The Knicks are bringing hope and title dreams
The Knicks are bringing hope and title dreams back to New York after years in the doldrums
Jesús Velázquez still has his old John Starks jersey at home. He remembers the New York Knicks going to the NBA Finals in 1994, Patrick Ewing’s infamous “finger roll” in 1995 and all the on-court fights with the Miami Heat. Last Friday night, Velázquez was one of hundreds of fans who waited in the rain to watch Game 2 against the Indiana Pacers in Central Park.
Velázquez has fond memories of the good times in the ’90s but also remembers the bad, which defined the team for most of the last 25 years. As bad as those times were, they don’t compare to watching his team so close to the NBA Finals - even if they did lose on Tuesday night and are now a heartbeat away from elimination.
“I never once put my paper bag on, but it came close,” Velázquez, 56, a long-suffering New York fan from Queens, told CNN Sports.
As heartbreak and desperation faded to failure over an excruciating 25-year period, Knicks fans are now overwhelmed, knowing their team has a chance at winning a championship soon – even as they face a 3-1 series deficit to the Indiana Pacers in the Eastern Conference finals.
The return to sustained relevancy –- something that seemed next-to-impossible for over two decades –- is new for younger fans who never saw the beloved 1990’s teams. Those teams never won, but coming close became good enough for their older counterparts who clung to the memories of “almost” winning and tightened their grip on nostalgia as the hopelessness increased.

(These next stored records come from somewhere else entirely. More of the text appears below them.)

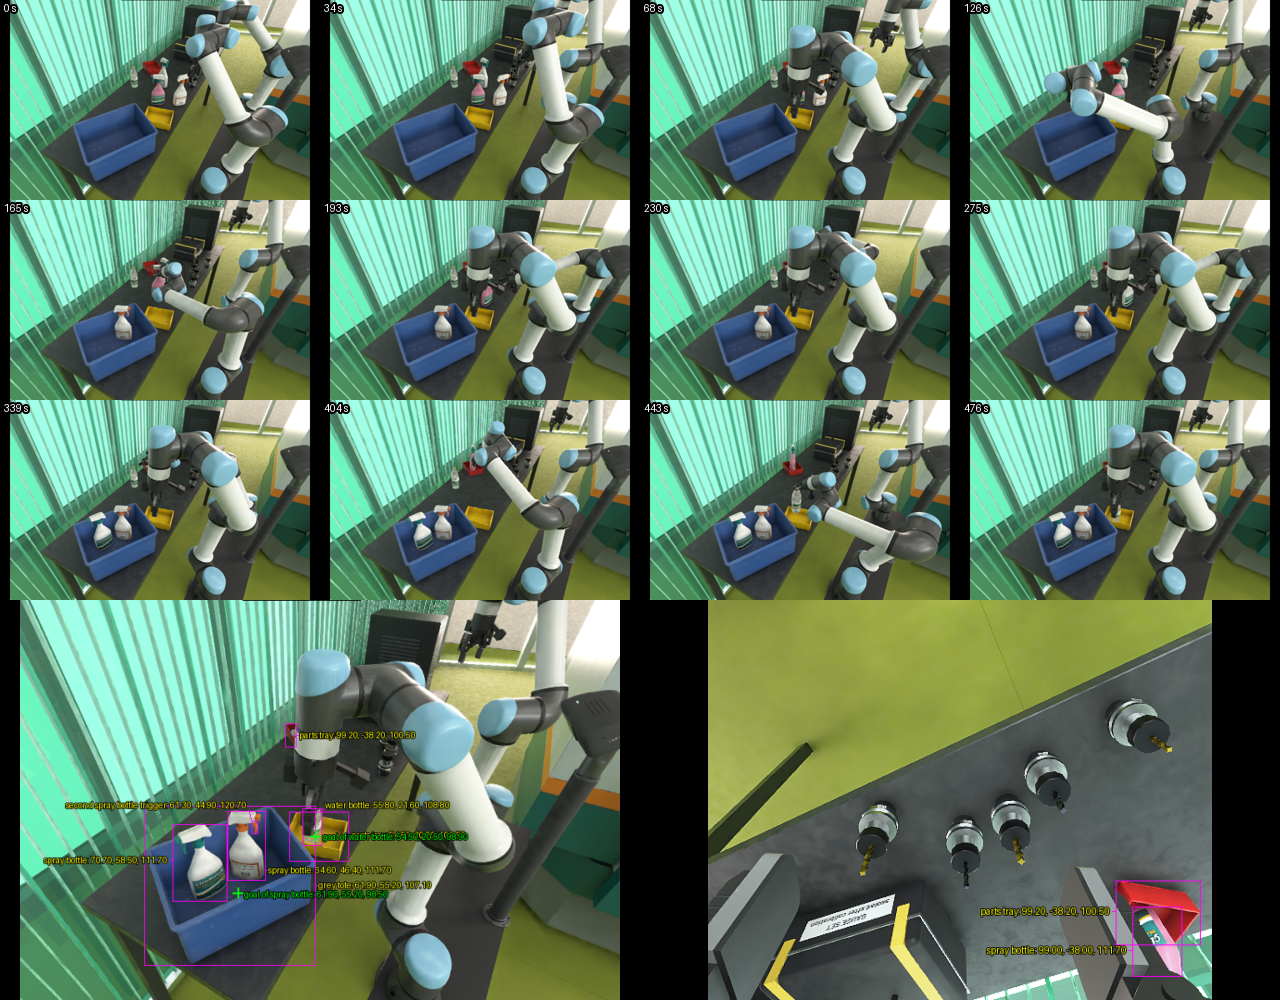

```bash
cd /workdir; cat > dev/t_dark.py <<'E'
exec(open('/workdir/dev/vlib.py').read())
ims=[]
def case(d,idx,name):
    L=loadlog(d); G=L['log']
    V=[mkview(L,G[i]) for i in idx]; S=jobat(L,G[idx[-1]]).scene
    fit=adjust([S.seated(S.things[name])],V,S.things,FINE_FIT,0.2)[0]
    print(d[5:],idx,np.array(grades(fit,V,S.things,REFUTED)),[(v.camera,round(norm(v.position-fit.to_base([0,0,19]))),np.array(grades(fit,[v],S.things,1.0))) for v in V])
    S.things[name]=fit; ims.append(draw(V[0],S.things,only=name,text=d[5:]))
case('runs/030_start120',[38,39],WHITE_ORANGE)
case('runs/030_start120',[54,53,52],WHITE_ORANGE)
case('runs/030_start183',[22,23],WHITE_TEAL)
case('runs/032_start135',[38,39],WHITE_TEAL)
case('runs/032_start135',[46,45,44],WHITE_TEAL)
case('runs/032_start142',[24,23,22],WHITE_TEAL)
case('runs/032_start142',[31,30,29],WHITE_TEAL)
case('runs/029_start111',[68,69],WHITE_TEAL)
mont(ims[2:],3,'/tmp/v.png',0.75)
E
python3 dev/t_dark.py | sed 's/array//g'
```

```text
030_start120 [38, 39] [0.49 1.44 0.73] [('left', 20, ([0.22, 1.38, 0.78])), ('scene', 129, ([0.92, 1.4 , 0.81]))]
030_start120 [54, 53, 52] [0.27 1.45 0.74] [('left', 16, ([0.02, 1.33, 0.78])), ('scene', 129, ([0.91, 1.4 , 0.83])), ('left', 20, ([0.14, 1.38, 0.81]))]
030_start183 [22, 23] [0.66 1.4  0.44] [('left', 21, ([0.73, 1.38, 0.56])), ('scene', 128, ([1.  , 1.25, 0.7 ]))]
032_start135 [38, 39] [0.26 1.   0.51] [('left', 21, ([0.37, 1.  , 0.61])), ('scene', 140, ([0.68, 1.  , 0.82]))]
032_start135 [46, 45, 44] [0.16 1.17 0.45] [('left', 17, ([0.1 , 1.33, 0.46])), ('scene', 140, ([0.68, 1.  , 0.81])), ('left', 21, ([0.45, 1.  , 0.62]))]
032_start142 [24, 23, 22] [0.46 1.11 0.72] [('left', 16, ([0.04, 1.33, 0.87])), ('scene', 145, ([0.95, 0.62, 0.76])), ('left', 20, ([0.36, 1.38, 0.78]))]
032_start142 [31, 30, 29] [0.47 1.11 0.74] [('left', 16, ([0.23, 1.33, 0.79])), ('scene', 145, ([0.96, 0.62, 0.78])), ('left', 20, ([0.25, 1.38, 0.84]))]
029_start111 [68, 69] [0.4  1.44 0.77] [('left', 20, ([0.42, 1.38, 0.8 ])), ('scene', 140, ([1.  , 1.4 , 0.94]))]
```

“It’s been a long drought. It’s been a heartbreaking drought because it’s not like we haven’t been close,” Velázquez said. “Last year, it was finally good to hear that song ‘Go NY Go’ because before it was not something you wanted to blast on your radio.”
This is the first time in 25 years that the Knicks have gone this far in the playoffs, but the gut punches the team and their fans have taken dates back further. From Michael Jordan’s three-peats to Reggie Miller scoring eight points in nine seconds, followed by Patrick Ewing’s missed layup in 1995 and the injury-riddled squad willing itself to the Finals in 1999, only to get crushed by the San Antonio Spurs, fans have had hope and then watched it get swatted away.
Those heartbreaking moments led to the slow and steady decline that started in the 2000s. Each move the Knicks made – whether it was bringing in Isiah Thomas as president of basketball operations in late 2003, trading for Brooklyn’s own Stephon Marbury, or then Knicks president Phil Jackson drafting Kristaps Porziņģis – the fleeting hope always gave way to despair.
The consecutive sellout streak of Madison Square Garden was gone and so were the A-list stars.
The Carmelo Anthony-led Knicks had a brief resurgence, even making the second round of the playoffs before they lost in six games to the Indiana Pacers in 2013. Jeremy Lin in 2012 caught fire and famously scored 38 points to beat the Kobe Bryant-led Los Angeles Lakers as one of the highlights of the short-lived “Linsanity” era.
But from that point, it was quiet at Madison Square Garden – until now. Despite being down 3-1 in the series, the Knicks are playing in the Eastern Conference Finals, something they haven’t done in 25 years.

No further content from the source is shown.